Девчонки прыснули. Он обиделся, набычился сразу, мозги заскрипели – ответную реплику придумывает. Я к нему – мол, пора и честь знать! Он обрадовался – соперник попривычней, чем девчонки, аргументы чешутся...
— Да ты кто такой?! Да я, такую мать!
И отвёрточку из кармана тянет. Как-то мне нехорошо становится, прикидываю, какой стул хватать...
Дальше совершенно неожиданно.

К тому времени у меня там уже «кореш» появился, больно ему нравилось, что я – студент. Этот белобрысый «кореш» отодвигает меня в сторону, заслоняет собой и орёт длинному:
— Ты на Андрюху?! На лучшего друга?!
Выдёргивает у длинного отвёртку, хватает его за шею (а длинный, что интересно, как телёнок послушный), и в коридор волочет, по-карельски что-то приговаривая.

Я волной воспользовался и к остальным так, построже: мол, давайте, ребята, загостились. Самому ещё 18 лет, очко играет, страшно... Но давлю.
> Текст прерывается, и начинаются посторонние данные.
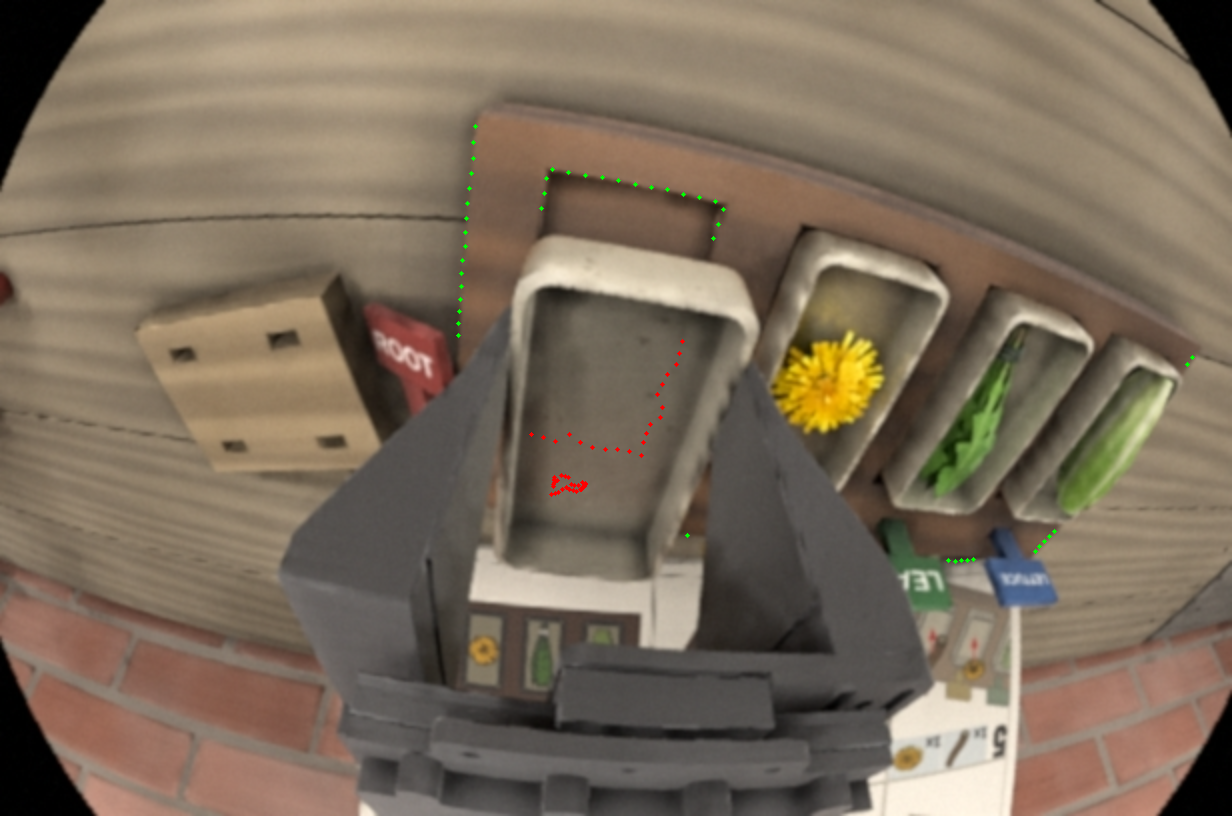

Пока мы там в палате кувыркались, Федя за полутораметровый заборчик и сиганул. Заметили, когда уже обратно перелезал. Ну, лазил и лазил. Пиджак, правда, оттопыривается, но чтo там у него, неизвестно; как воровал – не видели.
Через два дня приезжает милицейская машина. Весь отряд в тот день в Кижи уехал, а я остался: девчонка одна заболела, должны были родители из Питера на машине приехать, забрать.

Выходит из машины капитан и ко мне:
— Здравия желаю, капитан такой-то!
— Здравствуйте.
— У вас на днях такое-то происшествие было?
— Было.
— Давайте протокольчик составим...
Честь по чести — подписываю протокол, уезжает капитан.
И всё.

Гости ещё появлялись, Федя с ними, новостей никаких... стали забывать. На следующий год выясняется — посадили Федю, два года дали.